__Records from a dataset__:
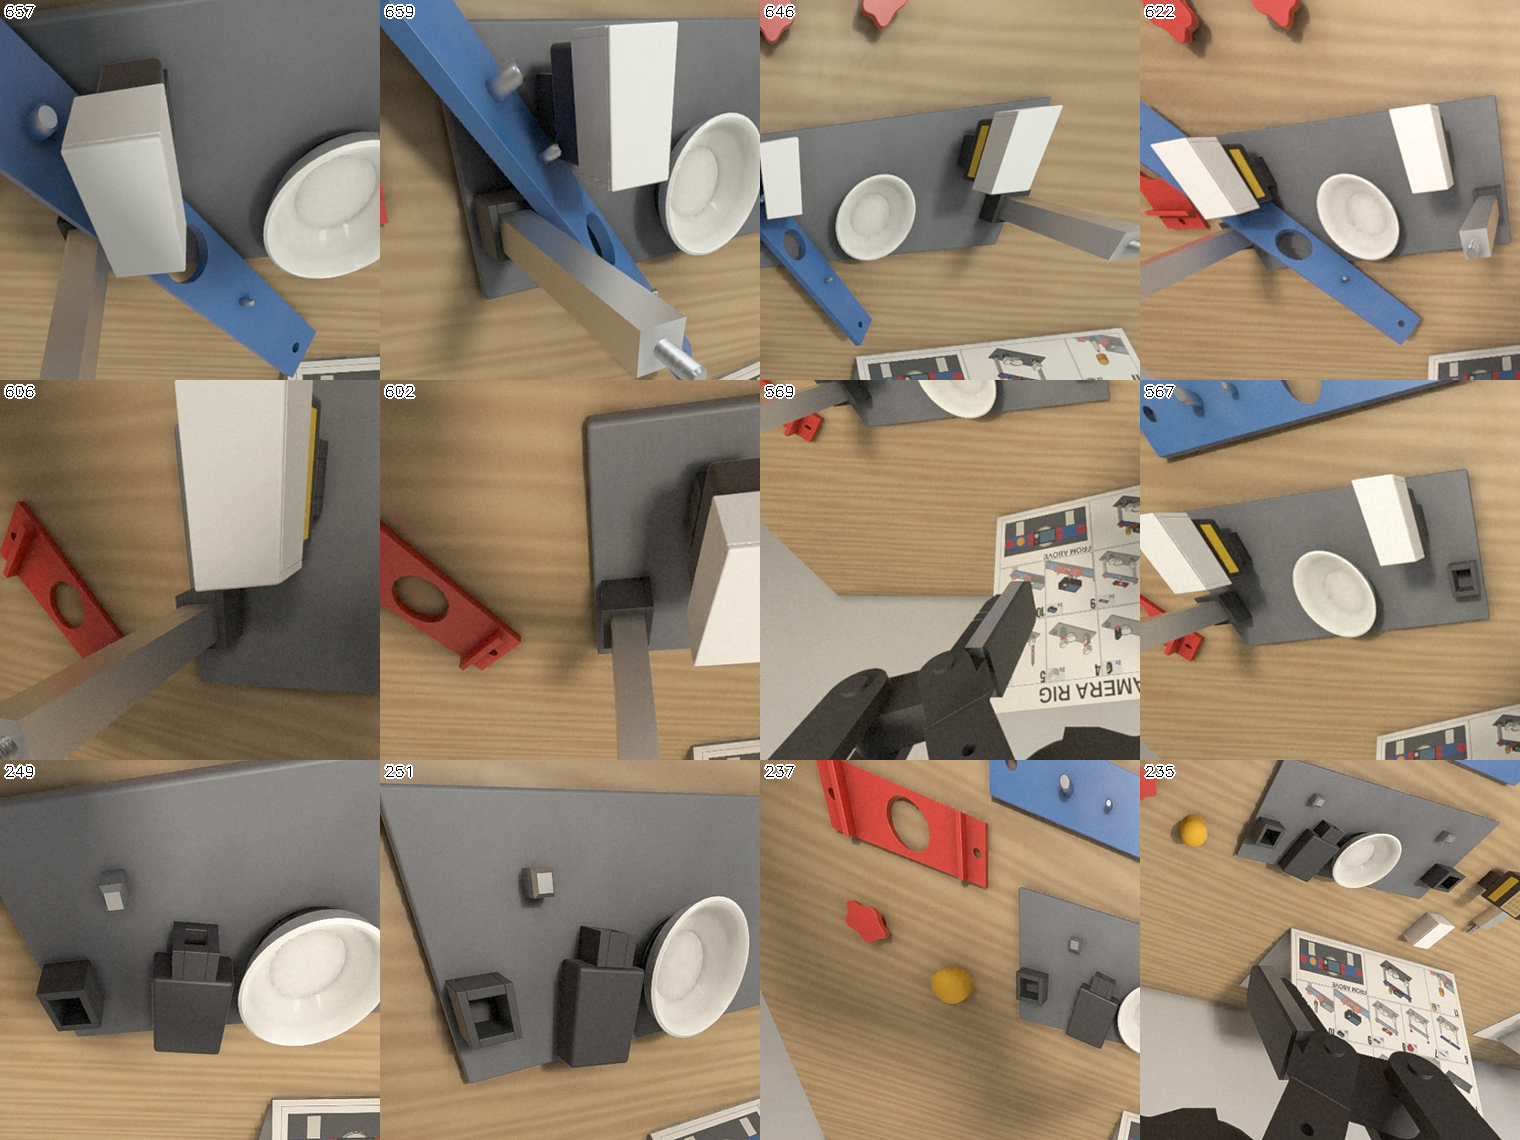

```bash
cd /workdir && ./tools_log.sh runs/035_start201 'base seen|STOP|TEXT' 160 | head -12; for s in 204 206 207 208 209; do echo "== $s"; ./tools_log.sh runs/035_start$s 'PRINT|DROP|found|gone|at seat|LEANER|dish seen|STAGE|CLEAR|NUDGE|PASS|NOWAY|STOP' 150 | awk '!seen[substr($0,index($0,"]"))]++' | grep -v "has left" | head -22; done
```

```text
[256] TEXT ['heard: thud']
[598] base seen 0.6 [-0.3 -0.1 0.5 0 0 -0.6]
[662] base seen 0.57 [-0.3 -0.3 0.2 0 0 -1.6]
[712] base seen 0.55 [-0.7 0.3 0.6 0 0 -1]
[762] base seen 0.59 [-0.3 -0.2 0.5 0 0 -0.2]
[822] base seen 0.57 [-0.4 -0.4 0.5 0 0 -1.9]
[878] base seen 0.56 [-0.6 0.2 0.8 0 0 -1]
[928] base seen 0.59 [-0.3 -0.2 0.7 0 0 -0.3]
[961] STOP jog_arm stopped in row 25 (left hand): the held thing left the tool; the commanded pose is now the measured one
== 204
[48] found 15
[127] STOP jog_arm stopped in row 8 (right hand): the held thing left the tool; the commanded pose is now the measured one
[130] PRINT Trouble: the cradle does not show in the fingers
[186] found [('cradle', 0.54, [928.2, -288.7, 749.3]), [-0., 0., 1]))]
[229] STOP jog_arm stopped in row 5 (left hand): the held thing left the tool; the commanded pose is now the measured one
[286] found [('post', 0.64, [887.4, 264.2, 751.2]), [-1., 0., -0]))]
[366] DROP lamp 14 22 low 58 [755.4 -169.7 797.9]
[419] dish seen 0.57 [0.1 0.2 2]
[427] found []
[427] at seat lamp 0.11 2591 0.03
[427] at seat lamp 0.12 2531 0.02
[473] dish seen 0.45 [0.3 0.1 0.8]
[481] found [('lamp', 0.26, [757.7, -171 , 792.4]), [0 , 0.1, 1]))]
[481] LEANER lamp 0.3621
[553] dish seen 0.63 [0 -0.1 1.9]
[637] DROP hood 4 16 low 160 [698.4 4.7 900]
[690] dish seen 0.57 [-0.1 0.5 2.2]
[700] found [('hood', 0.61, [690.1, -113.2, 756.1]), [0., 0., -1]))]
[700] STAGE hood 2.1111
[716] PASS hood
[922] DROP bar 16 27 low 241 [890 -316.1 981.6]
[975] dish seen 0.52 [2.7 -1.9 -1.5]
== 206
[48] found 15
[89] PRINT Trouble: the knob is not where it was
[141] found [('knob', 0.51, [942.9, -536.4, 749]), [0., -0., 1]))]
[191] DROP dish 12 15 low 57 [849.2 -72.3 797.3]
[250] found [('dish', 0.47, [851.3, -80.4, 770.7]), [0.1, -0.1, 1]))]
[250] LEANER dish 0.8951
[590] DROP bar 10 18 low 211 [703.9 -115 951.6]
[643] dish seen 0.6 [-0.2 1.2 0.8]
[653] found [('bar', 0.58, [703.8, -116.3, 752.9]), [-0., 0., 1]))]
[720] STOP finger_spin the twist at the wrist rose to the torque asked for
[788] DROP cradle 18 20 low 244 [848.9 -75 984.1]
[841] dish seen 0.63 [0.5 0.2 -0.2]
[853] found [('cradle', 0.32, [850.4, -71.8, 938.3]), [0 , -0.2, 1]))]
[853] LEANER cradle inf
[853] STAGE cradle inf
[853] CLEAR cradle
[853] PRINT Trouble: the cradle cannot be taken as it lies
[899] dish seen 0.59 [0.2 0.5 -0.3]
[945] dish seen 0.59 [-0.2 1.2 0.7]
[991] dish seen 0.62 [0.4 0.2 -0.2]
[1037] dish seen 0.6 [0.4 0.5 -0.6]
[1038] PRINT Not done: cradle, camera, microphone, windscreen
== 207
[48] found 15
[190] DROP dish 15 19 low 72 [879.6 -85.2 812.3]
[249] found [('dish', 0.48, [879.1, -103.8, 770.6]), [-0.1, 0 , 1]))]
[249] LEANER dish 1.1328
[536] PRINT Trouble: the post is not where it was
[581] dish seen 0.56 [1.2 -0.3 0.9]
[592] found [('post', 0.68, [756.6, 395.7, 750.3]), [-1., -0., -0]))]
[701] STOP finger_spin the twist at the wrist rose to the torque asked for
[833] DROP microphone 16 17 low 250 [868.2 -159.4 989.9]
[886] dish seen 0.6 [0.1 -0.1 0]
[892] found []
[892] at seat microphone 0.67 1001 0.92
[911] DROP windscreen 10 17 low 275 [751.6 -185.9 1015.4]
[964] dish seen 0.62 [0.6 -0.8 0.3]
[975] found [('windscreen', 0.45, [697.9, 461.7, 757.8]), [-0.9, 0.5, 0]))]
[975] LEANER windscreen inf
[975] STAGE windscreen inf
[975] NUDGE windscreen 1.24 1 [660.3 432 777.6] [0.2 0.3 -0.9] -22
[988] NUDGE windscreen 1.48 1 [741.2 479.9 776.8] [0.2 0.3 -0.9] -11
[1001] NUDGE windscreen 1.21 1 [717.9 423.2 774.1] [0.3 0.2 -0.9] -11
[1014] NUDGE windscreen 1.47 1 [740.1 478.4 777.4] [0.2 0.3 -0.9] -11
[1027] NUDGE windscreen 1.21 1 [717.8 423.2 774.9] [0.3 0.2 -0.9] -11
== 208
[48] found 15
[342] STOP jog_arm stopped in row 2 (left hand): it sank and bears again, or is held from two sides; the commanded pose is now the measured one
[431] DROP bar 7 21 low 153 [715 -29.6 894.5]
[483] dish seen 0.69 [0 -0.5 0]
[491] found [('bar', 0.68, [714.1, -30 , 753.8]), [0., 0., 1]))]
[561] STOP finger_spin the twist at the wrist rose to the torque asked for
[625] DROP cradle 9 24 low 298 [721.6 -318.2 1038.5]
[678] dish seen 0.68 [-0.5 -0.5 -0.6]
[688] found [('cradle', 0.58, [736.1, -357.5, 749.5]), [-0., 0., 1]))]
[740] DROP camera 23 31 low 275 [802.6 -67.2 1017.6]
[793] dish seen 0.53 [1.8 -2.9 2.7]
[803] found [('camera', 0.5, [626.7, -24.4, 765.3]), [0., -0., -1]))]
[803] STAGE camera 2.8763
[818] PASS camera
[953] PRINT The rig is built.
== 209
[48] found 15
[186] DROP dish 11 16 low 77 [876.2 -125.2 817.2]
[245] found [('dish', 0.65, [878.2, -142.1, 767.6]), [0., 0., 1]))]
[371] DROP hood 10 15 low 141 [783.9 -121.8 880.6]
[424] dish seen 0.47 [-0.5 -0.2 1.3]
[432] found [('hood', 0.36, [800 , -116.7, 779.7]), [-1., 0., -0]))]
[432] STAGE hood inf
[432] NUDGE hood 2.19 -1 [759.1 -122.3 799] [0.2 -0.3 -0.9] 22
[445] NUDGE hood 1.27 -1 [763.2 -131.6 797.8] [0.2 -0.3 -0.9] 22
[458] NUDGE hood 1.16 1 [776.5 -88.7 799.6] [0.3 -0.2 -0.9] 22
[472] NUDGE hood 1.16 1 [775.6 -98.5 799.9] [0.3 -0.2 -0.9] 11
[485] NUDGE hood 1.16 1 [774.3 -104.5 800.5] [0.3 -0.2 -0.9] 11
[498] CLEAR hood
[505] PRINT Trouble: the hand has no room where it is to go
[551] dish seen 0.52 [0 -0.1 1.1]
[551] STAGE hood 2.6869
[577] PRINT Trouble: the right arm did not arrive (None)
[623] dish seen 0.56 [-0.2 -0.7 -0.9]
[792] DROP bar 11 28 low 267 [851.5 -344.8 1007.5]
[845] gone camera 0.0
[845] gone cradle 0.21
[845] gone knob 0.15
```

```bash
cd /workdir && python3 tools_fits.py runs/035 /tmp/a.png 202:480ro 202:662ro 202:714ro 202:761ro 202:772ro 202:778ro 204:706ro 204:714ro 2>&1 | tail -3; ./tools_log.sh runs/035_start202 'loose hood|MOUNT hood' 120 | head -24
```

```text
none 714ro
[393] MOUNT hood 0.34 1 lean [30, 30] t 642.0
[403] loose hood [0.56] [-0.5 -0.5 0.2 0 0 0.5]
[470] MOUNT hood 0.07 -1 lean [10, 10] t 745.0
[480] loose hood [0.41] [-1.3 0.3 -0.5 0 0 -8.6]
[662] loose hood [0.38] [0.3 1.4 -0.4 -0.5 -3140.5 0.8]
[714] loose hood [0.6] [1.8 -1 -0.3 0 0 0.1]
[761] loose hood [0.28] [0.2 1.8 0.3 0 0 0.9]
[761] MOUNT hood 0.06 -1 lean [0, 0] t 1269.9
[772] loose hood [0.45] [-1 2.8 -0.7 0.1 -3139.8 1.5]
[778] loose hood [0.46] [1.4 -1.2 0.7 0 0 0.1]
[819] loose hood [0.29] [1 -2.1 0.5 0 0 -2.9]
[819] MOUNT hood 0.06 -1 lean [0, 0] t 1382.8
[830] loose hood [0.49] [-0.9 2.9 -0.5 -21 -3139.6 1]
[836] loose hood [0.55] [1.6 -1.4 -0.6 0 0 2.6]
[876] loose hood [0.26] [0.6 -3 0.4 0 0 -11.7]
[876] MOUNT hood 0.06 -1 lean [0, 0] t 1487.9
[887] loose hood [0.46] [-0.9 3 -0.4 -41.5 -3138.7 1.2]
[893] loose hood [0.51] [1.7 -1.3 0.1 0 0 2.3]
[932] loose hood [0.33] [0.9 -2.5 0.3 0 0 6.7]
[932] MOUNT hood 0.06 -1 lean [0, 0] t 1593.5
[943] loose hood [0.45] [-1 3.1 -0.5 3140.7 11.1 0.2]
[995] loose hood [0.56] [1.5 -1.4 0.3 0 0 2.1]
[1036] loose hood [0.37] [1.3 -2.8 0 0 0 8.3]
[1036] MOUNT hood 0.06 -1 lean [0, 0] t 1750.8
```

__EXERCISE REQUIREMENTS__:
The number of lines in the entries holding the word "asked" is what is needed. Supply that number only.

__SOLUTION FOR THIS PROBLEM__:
3